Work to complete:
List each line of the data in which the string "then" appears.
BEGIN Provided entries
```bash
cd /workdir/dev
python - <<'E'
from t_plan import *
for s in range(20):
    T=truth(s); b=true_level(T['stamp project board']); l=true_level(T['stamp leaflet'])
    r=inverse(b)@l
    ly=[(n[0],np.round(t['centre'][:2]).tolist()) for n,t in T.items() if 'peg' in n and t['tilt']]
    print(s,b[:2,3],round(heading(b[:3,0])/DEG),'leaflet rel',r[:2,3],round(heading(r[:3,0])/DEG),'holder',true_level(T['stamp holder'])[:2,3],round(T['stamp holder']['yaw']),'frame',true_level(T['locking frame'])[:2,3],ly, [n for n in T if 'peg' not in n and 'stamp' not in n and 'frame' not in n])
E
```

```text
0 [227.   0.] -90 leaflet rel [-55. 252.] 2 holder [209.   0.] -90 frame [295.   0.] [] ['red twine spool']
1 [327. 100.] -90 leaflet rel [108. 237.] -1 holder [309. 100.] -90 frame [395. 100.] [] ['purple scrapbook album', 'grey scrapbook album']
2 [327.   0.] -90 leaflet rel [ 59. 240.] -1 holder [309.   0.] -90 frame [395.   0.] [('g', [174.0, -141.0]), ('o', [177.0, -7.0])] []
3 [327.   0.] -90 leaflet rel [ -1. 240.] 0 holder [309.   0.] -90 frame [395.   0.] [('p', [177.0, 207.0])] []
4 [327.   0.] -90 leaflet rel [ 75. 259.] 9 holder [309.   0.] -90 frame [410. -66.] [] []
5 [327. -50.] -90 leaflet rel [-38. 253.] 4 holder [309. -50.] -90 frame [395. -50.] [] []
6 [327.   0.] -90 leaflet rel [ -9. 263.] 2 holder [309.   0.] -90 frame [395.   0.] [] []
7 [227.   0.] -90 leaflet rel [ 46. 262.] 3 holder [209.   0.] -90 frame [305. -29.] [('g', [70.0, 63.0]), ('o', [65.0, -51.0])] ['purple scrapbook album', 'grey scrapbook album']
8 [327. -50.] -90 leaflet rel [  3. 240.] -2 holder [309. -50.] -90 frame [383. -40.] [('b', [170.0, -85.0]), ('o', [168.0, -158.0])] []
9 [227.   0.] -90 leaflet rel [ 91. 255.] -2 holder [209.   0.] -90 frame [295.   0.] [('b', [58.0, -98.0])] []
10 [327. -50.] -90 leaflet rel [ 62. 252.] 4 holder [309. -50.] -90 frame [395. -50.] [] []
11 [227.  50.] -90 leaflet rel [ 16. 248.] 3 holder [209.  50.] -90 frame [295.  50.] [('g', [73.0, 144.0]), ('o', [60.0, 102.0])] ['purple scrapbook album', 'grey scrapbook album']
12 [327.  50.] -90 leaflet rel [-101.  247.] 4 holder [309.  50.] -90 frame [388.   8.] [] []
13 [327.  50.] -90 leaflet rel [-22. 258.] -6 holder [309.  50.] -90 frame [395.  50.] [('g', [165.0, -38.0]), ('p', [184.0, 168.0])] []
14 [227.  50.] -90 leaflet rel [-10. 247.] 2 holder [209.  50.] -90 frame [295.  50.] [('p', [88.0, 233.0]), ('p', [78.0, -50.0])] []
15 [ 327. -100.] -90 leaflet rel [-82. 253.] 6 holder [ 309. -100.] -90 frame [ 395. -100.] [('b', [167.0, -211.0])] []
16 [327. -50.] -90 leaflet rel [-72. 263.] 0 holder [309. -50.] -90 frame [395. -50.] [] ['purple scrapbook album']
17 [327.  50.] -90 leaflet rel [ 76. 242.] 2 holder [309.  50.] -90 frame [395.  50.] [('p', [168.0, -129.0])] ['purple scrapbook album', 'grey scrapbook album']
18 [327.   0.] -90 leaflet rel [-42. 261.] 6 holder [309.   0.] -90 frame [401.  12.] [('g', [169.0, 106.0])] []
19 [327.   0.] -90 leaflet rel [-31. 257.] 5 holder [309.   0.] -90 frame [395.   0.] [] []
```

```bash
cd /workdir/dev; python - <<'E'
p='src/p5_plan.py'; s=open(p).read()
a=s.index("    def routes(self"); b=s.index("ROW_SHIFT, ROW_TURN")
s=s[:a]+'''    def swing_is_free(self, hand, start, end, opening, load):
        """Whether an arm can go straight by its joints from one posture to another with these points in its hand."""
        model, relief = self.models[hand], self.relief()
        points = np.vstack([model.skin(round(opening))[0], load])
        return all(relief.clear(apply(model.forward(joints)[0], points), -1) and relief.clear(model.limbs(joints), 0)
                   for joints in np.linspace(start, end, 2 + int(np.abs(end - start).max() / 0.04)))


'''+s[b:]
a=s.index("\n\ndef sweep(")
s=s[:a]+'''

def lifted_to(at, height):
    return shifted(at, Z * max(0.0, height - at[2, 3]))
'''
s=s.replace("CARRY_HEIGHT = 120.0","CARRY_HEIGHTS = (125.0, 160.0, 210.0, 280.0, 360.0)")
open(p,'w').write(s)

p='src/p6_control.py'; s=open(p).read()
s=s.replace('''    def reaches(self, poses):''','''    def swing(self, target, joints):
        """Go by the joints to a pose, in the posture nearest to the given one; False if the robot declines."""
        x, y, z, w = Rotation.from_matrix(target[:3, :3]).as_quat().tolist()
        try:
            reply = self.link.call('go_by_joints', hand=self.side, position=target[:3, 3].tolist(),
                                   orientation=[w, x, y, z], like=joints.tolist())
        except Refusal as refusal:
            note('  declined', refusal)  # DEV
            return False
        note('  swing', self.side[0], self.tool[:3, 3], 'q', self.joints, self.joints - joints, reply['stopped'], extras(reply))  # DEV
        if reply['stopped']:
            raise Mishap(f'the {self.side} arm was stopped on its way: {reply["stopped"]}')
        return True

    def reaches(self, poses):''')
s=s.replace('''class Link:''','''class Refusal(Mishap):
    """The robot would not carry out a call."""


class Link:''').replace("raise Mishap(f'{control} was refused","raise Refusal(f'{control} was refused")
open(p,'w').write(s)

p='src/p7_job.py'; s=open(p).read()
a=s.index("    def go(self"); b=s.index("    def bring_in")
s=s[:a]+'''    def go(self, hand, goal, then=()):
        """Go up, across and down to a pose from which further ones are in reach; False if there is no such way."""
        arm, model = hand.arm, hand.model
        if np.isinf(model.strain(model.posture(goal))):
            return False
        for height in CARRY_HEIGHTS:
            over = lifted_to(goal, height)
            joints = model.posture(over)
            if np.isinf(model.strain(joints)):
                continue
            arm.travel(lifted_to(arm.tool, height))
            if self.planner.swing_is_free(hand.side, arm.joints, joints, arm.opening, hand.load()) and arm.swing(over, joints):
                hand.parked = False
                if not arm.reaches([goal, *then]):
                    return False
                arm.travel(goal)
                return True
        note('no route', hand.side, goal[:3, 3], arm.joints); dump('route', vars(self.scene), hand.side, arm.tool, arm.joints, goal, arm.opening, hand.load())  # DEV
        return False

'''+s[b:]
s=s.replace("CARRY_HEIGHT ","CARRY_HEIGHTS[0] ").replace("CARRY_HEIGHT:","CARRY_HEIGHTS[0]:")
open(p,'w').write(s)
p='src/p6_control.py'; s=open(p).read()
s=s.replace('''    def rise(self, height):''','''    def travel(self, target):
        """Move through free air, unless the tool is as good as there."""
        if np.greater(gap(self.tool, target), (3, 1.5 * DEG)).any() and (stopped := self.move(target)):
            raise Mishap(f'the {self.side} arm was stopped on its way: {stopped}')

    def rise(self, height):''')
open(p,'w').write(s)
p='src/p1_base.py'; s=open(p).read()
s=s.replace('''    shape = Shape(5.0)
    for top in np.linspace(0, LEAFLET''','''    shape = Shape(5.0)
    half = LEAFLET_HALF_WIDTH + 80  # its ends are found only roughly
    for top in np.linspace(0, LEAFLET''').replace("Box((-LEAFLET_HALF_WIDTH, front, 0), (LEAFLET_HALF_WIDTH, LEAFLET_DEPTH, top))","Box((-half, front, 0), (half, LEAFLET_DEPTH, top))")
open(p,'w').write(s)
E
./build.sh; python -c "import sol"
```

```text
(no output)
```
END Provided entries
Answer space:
s=s[:a]+'''    def go(self, hand, goal, then=()):
                if not arm.reaches([goal, *then]):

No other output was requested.